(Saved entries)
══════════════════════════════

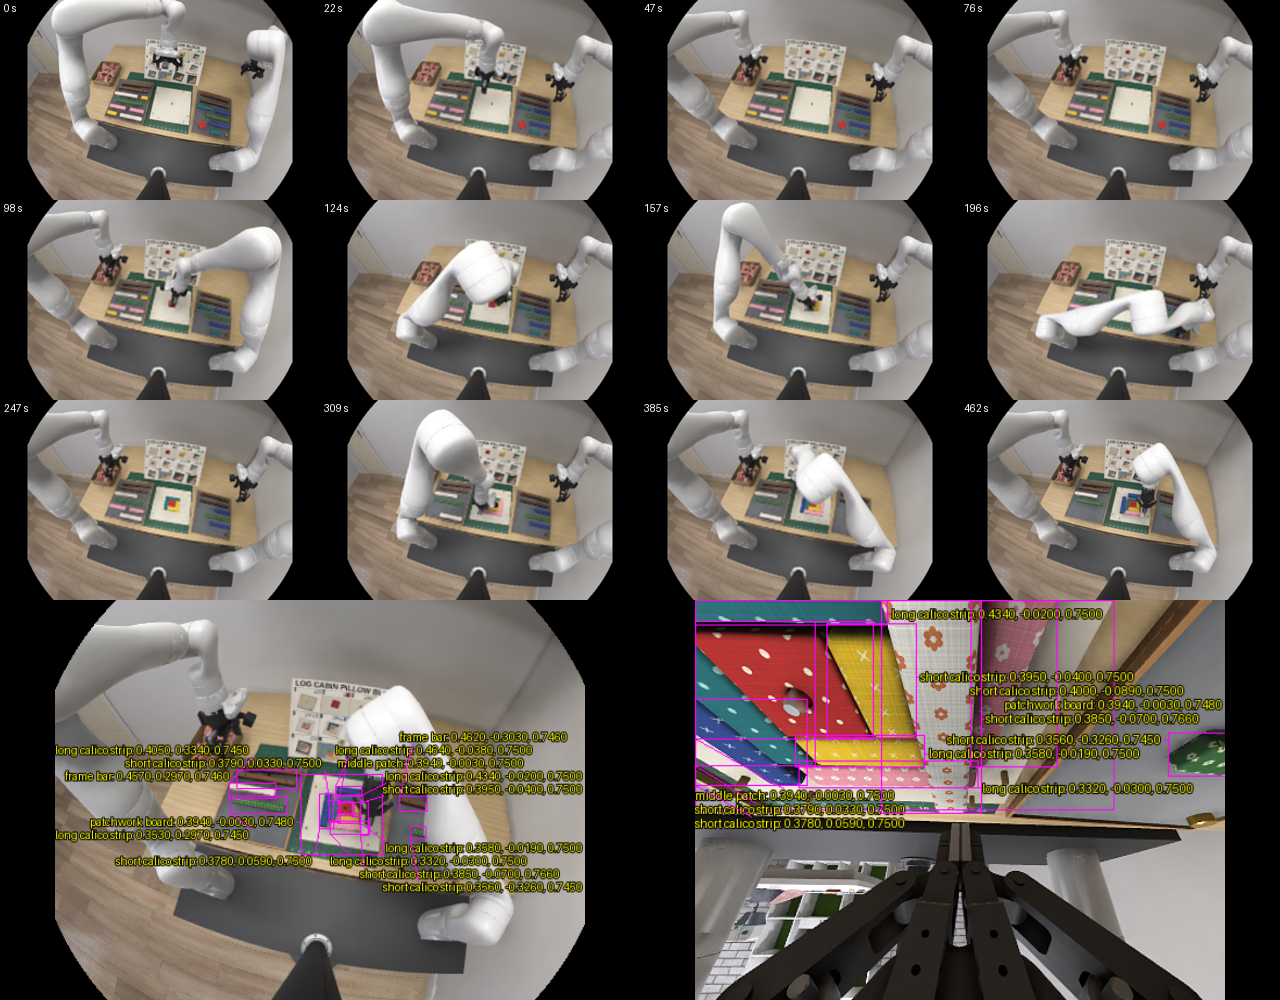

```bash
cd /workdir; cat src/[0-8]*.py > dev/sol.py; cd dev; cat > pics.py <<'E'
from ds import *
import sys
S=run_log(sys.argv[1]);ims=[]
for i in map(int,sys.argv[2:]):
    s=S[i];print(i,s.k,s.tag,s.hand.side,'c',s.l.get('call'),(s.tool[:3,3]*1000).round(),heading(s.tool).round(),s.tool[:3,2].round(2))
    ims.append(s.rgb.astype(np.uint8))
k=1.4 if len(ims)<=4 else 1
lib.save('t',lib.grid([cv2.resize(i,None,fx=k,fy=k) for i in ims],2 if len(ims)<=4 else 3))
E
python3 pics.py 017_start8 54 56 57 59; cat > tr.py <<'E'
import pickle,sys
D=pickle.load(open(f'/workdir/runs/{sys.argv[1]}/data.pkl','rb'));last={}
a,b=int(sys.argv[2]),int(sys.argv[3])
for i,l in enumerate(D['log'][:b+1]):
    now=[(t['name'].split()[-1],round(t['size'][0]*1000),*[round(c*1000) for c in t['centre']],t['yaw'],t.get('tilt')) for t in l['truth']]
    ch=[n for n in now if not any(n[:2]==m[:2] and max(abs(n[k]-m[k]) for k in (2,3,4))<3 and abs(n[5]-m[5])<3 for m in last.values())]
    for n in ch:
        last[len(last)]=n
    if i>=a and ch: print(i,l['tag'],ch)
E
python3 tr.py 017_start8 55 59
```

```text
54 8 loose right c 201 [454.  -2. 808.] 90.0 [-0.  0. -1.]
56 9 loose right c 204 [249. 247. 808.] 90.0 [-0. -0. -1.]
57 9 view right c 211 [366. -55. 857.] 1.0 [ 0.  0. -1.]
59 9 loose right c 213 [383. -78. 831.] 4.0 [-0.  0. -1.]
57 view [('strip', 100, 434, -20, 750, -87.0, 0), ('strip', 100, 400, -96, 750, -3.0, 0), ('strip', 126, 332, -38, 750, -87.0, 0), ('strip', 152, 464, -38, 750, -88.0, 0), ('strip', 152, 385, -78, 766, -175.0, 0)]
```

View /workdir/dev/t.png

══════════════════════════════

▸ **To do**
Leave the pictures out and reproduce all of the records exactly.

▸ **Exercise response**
```bash
cd /workdir; cat src/[0-8]*.py > dev/sol.py; cd dev; cat > pics.py <<'E'
from ds import *
import sys
S=run_log(sys.argv[1]);ims=[]
for i in map(int,sys.argv[2:]):
    s=S[i];print(i,s.k,s.tag,s.hand.side,'c',s.l.get('call'),(s.tool[:3,3]*1000).round(),heading(s.tool).round(),s.tool[:3,2].round(2))
    ims.append(s.rgb.astype(np.uint8))
k=1.4 if len(ims)<=4 else 1
lib.save('t',lib.grid([cv2.resize(i,None,fx=k,fy=k) for i in ims],2 if len(ims)<=4 else 3))
E
python3 pics.py 017_start8 54 56 57 59; cat > tr.py <<'E'
import pickle,sys
D=pickle.load(open(f'/workdir/runs/{sys.argv[1]}/data.pkl','rb'));last={}
a,b=int(sys.argv[2]),int(sys.argv[3])
for i,l in enumerate(D['log'][:b+1]):
    now=[(t['name'].split()[-1],round(t['size'][0]*1000),*[round(c*1000) for c in t['centre']],t['yaw'],t.get('tilt')) for t in l['truth']]
    ch=[n for n in now if not any(n[:2]==m[:2] and max(abs(n[k]-m[k]) for k in (2,3,4))<3 and abs(n[5]-m[5])<3 for m in last.values())]
    for n in ch:
        last[len(last)]=n
    if i>=a and ch: print(i,l['tag'],ch)
E
python3 tr.py 017_start8 55 59
```

```text
54 8 loose right c 201 [454.  -2. 808.] 90.0 [-0.  0. -1.]
56 9 loose right c 204 [249. 247. 808.] 90.0 [-0. -0. -1.]
57 9 view right c 211 [366. -55. 857.] 1.0 [ 0.  0. -1.]
59 9 loose right c 213 [383. -78. 831.] 4.0 [-0.  0. -1.]
57 view [('strip', 100, 434, -20, 750, -87.0, 0), ('strip', 100, 400, -96, 750, -3.0, 0), ('strip', 126, 332, -38, 750, -87.0, 0), ('strip', 152, 464, -38, 750, -88.0, 0), ('strip', 152, 385, -78, 766, -175.0, 0)]
```

View /workdir/dev/t.png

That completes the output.